Dans la mesure où, d'une part, le permis de construire n'est pas délivré en considération de la personne qui en devient titulaire, mais en fonction du projet de bâtiment qui lui est soumis et où, d'autre part, le défaut de transfert du permis de construire au profit de l'acquéreur d'une parcelle n'est pas constitutif d'une infraction prévue à l'article L.480-4 du code de l'urbanisme, non seulement les travaux exécutés par un tiers qui n’a pas obtenu transfert du permis de construire en cause interrompent son délai de validité mais, en outre, ce défaut de transfert ne peut justifier l’édiction d’un arrêté interruptif de travaux sur le fondement de l’article L.480-2 du Code de l’urbanisme.

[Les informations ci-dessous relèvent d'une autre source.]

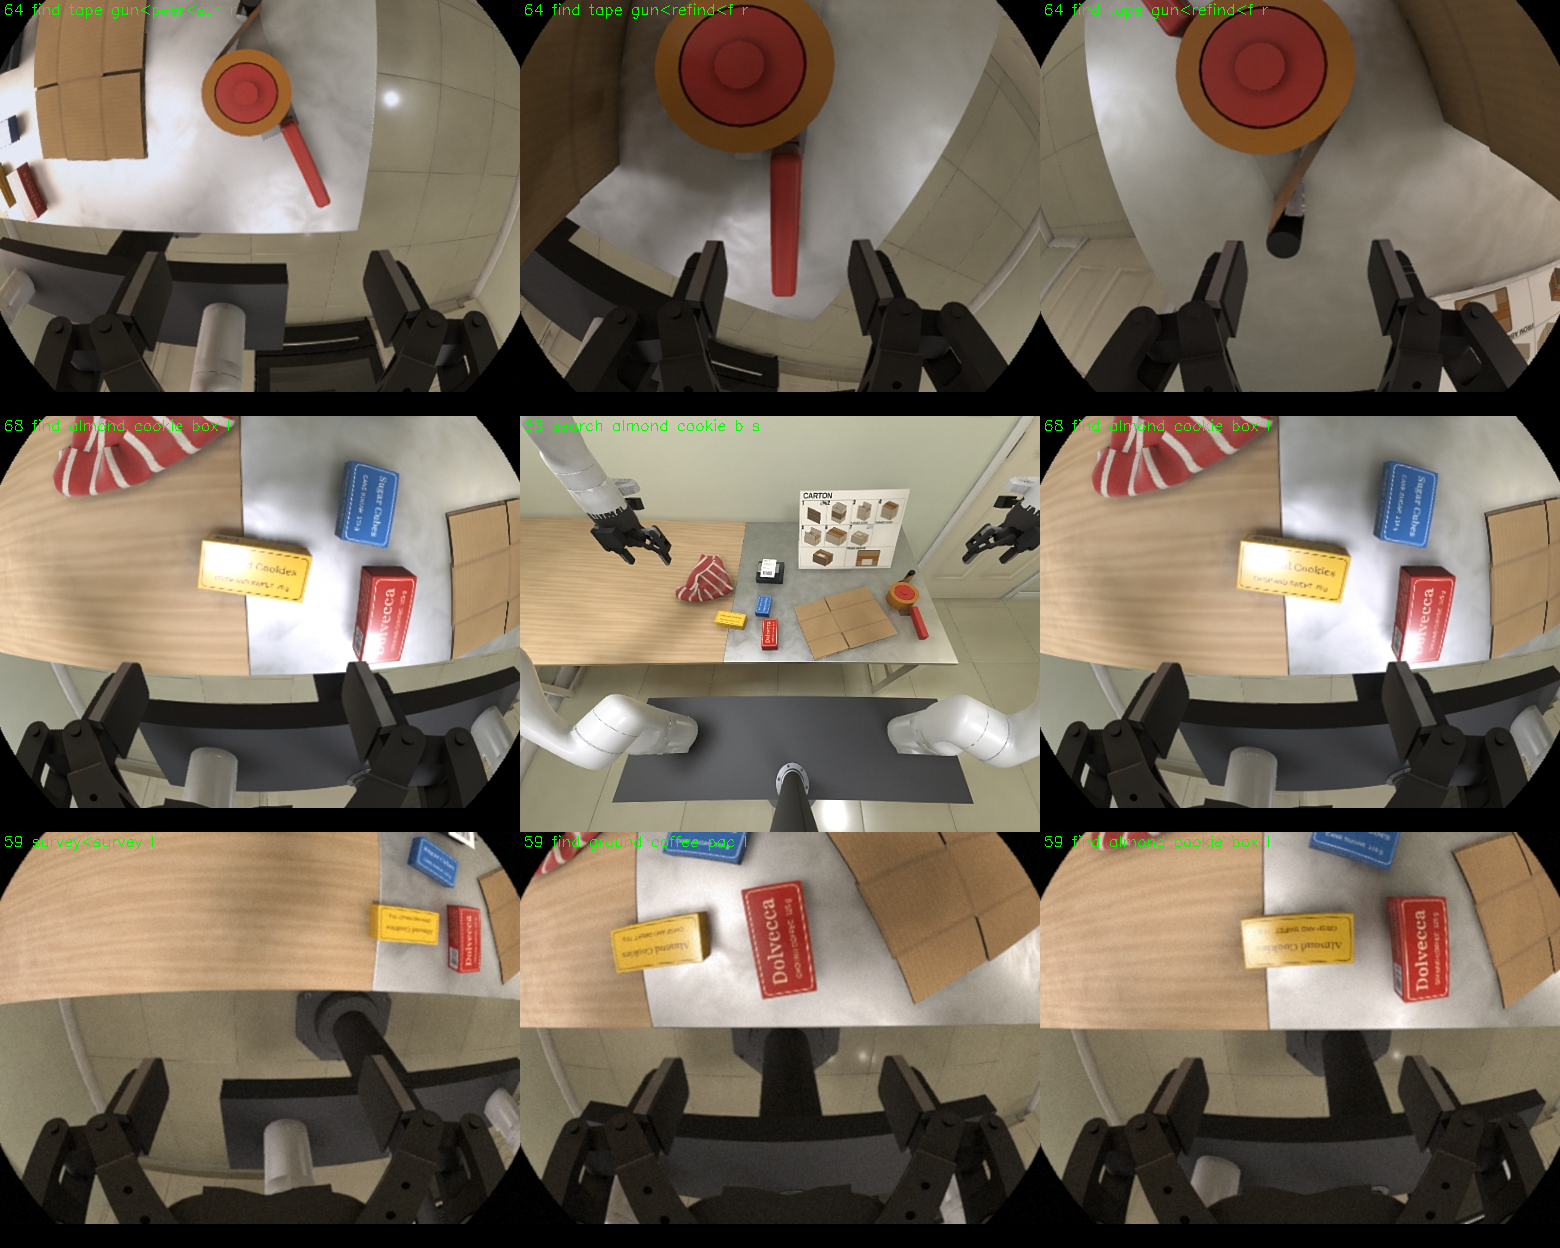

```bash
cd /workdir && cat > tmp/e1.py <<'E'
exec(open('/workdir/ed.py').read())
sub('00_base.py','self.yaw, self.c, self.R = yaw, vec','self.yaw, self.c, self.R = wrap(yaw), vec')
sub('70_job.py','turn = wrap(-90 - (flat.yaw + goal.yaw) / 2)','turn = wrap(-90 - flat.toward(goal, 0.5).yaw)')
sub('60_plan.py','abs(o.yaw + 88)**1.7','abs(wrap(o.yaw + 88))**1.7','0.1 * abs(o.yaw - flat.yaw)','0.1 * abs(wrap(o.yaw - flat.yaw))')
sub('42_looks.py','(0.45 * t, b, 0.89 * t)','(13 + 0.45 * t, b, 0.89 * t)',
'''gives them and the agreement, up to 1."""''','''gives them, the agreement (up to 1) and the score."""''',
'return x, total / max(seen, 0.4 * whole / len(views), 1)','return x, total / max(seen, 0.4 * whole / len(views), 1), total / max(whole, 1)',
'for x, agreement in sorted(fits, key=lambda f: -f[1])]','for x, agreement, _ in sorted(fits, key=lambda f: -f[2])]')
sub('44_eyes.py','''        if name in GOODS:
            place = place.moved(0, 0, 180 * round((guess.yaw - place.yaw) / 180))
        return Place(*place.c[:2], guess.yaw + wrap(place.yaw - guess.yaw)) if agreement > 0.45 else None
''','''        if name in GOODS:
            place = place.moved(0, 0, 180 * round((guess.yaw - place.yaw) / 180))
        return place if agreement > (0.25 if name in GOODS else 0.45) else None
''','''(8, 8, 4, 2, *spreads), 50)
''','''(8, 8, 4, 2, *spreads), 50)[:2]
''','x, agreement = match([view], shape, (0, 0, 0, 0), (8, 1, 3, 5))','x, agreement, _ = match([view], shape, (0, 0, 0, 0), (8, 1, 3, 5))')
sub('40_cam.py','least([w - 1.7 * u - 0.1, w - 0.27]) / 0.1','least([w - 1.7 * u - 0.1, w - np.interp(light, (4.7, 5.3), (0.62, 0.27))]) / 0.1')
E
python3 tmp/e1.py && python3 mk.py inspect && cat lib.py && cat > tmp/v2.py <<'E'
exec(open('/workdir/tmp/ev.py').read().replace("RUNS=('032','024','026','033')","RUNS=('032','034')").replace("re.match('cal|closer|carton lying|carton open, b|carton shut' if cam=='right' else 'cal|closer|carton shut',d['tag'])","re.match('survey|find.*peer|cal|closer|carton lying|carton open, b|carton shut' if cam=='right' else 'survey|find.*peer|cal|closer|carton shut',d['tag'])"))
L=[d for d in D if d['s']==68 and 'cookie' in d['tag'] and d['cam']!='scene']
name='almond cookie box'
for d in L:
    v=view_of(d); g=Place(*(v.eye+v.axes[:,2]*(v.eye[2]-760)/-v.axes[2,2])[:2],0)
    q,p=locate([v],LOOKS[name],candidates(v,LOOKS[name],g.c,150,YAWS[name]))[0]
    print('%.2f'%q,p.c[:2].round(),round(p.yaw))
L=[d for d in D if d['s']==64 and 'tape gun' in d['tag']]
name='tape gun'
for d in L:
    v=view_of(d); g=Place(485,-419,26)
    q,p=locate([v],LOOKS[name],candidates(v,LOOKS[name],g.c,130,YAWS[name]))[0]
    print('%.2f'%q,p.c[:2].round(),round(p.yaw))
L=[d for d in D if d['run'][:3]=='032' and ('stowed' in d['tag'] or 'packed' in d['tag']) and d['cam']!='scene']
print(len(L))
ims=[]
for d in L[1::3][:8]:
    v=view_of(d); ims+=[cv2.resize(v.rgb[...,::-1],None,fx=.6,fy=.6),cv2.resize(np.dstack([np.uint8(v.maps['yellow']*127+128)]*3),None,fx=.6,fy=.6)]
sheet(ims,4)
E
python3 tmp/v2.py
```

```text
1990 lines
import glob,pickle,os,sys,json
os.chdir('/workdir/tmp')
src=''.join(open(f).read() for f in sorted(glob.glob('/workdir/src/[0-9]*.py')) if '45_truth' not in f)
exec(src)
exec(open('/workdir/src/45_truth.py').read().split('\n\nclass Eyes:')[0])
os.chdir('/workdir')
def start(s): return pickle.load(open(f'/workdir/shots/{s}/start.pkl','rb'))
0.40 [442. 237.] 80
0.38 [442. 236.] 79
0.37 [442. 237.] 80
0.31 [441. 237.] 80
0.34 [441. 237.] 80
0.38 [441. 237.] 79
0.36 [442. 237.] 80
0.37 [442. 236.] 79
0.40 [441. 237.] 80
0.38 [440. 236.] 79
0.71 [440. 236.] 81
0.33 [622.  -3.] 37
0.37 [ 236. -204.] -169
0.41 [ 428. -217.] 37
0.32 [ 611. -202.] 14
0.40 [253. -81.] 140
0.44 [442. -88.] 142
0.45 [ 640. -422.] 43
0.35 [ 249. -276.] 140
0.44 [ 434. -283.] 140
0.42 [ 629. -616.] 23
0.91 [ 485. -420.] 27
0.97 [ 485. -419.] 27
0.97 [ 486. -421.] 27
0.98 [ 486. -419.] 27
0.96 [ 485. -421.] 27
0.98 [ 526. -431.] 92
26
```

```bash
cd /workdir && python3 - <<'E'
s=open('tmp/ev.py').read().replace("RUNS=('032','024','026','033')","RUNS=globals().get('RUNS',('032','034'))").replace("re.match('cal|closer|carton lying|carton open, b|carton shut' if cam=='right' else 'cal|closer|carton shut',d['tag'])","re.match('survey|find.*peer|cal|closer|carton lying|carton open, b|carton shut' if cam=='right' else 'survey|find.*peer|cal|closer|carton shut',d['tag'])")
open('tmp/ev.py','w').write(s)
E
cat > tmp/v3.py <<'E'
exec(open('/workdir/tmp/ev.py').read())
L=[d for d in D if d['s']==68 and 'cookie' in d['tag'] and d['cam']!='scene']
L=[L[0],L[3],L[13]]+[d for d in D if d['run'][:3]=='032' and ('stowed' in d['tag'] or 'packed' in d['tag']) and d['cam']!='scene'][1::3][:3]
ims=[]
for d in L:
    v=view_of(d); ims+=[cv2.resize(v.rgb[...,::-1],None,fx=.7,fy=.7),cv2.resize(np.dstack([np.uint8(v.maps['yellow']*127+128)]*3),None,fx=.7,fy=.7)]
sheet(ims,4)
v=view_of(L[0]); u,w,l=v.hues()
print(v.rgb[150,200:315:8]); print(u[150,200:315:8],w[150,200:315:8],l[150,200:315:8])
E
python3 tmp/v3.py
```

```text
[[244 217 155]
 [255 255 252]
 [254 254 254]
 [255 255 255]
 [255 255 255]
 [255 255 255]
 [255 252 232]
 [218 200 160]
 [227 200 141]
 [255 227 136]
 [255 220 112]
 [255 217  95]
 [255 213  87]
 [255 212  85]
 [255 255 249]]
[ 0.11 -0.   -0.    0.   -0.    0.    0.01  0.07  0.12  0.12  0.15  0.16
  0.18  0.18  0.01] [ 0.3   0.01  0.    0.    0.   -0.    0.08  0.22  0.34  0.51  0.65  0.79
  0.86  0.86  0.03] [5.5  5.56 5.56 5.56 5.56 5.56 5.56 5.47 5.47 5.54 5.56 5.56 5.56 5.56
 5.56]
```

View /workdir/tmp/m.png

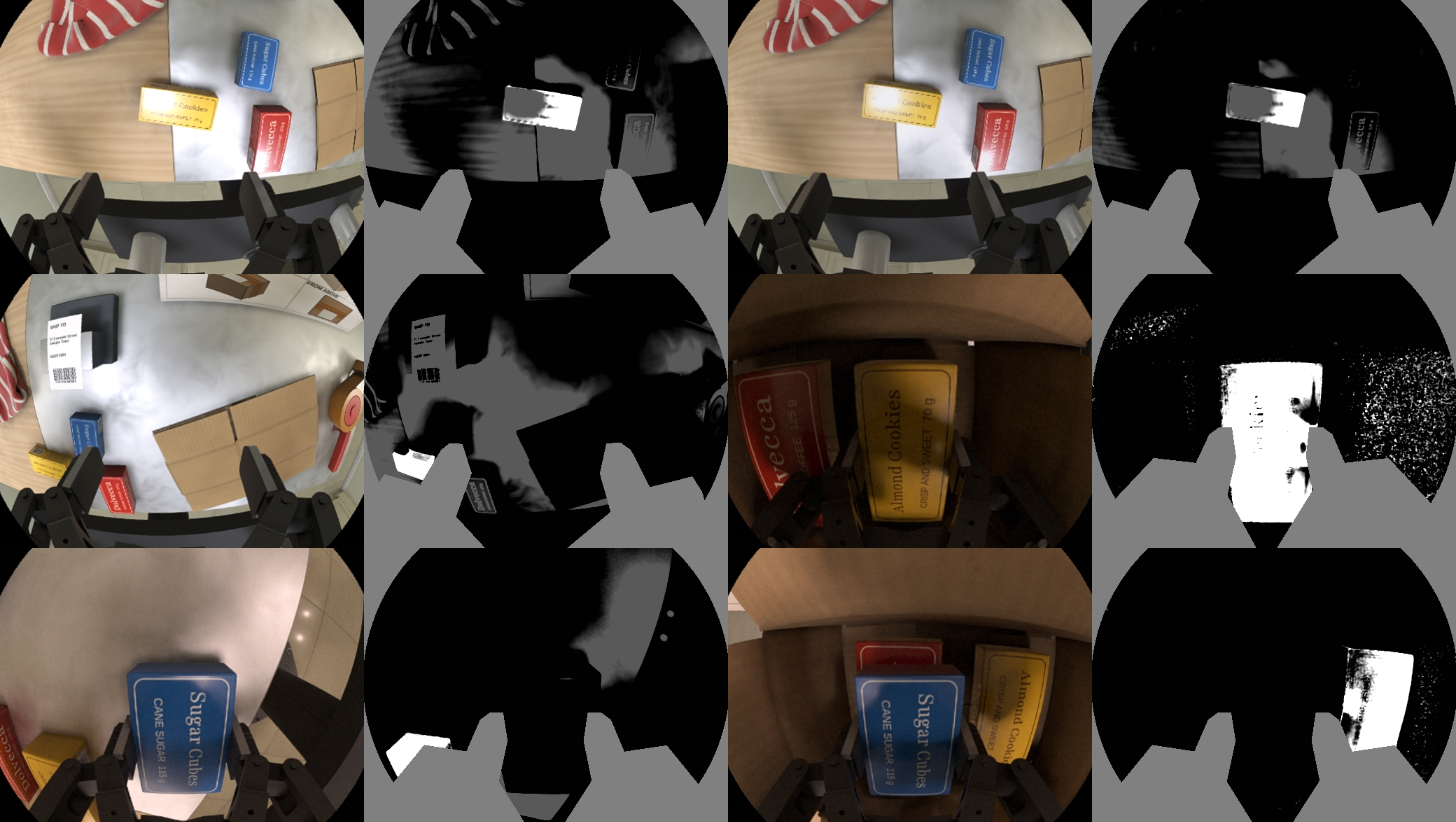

CAA. Marseille, 23 novembre 2006, M. X., req. n°04MA00264


Voici un arrêt qui pour appeler peu de commentaires n’en mérite pas moins d’être relevé en ce qu’il consacre une solution précédemment retenue par les Tribunaux administratif en se fondant sur un principe dégagée par la chambre criminelle de la Cour de cassation et ce, pour en faire application à une question nouvelle.

Dans cette affaire, la SCI Morgan France avait obtenu deux permis de construire sur des lots qu’elle avait ultérieurement revendus à la SCI Gugliemo. Or, lors de la phase d’engagement des travaux, le Préfet de Corse du Sud devait opposer la caducité de ces permis de construire au motif d’une interruption des travaux d’une durée supérieure à un an (art. R.421-32, al.1 ; C.urb) pour conséquemment édicter deux ordres interruptifs de travaux sur le fondement de l’article L.480-2 du Code de l’urbanisme.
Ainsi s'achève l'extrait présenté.